Three piglets on the loose from an abandoned sty were foraging in a city street. Serhiy, a middle-aged man in a thin jacket, was hungry for news.
"There's no electricity, no phones. If there were electricity, at least we could have watched TV. If there were phones, we could have called our relatives," he said.
After a week of rapid gains in the northeast, Ukrainian officials have sought to dampen expectations that they could continue to advance at that pace. They say Russian troops who fled the Kharkiv region are now digging in and planning to defend territory in neighbouring Luhansk and Donetsk provinces.
"It is of course extremely encouraging to see that Ukrainian armed forces have been able to take back territory and also strike behind Russian lines," NATO Secretary-General Jens Stoltenberg told BBC radio.
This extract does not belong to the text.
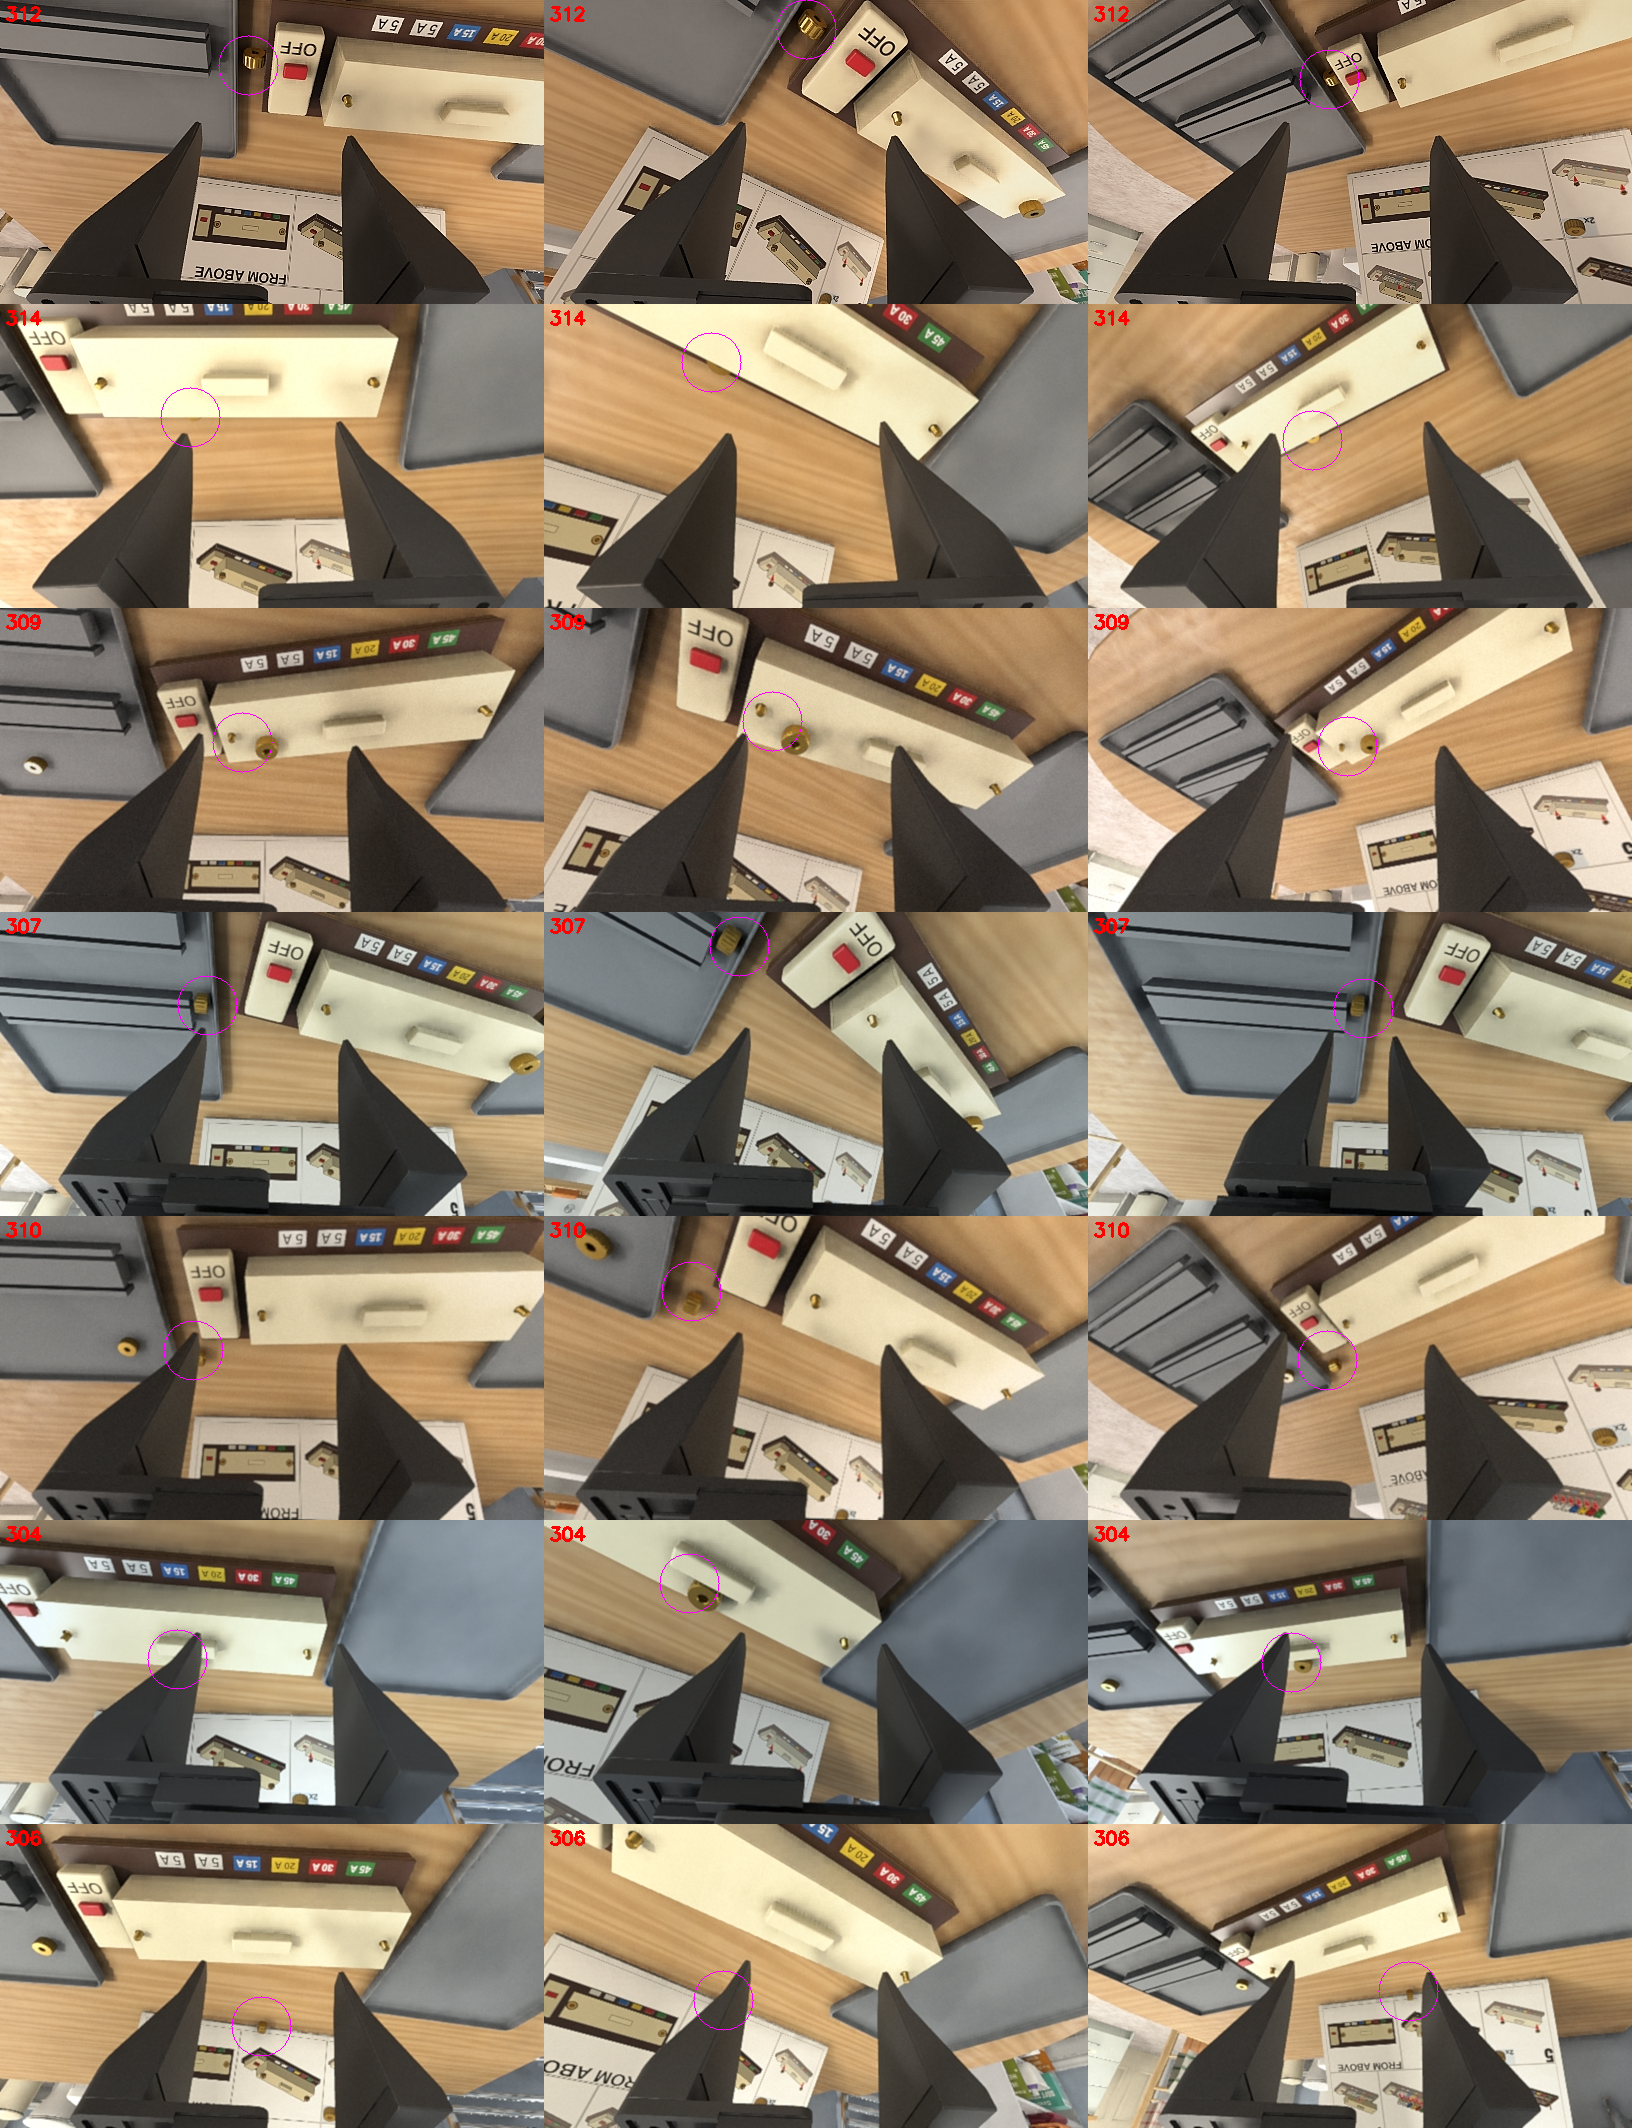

"At the same time, we need to understand that this is not the beginning of the end of the war. We need to be prepared for the long haul."
Ukraine has also launched a major offensive to recapture territory in the south, where it aims to trap thousands of Russian troops cut off from supplies on the west bank of the Dnipro river, and retake Kherson, the only large Ukrainian city Russia has captured intact since the start of the war.
Russia's state-run RIA news agency released video showing smoke billowing from Kherson's Russian-occupied administration building after apparent Ukrainian rocket attacks that it said had killed three people and wounded 13.
In the east, the chief prosecutor of the pro-Russian separatist administration in Luhansk was killed by an explosion in his office, along with his deputy, according to Russian news agencies. Pro-Russian authorities said a husband and wife working to arrange a referendum on joining the southern city of Berdiansk to Russia had also been killed overnight.
Russia also reported strikes across the border in its Belgorod region.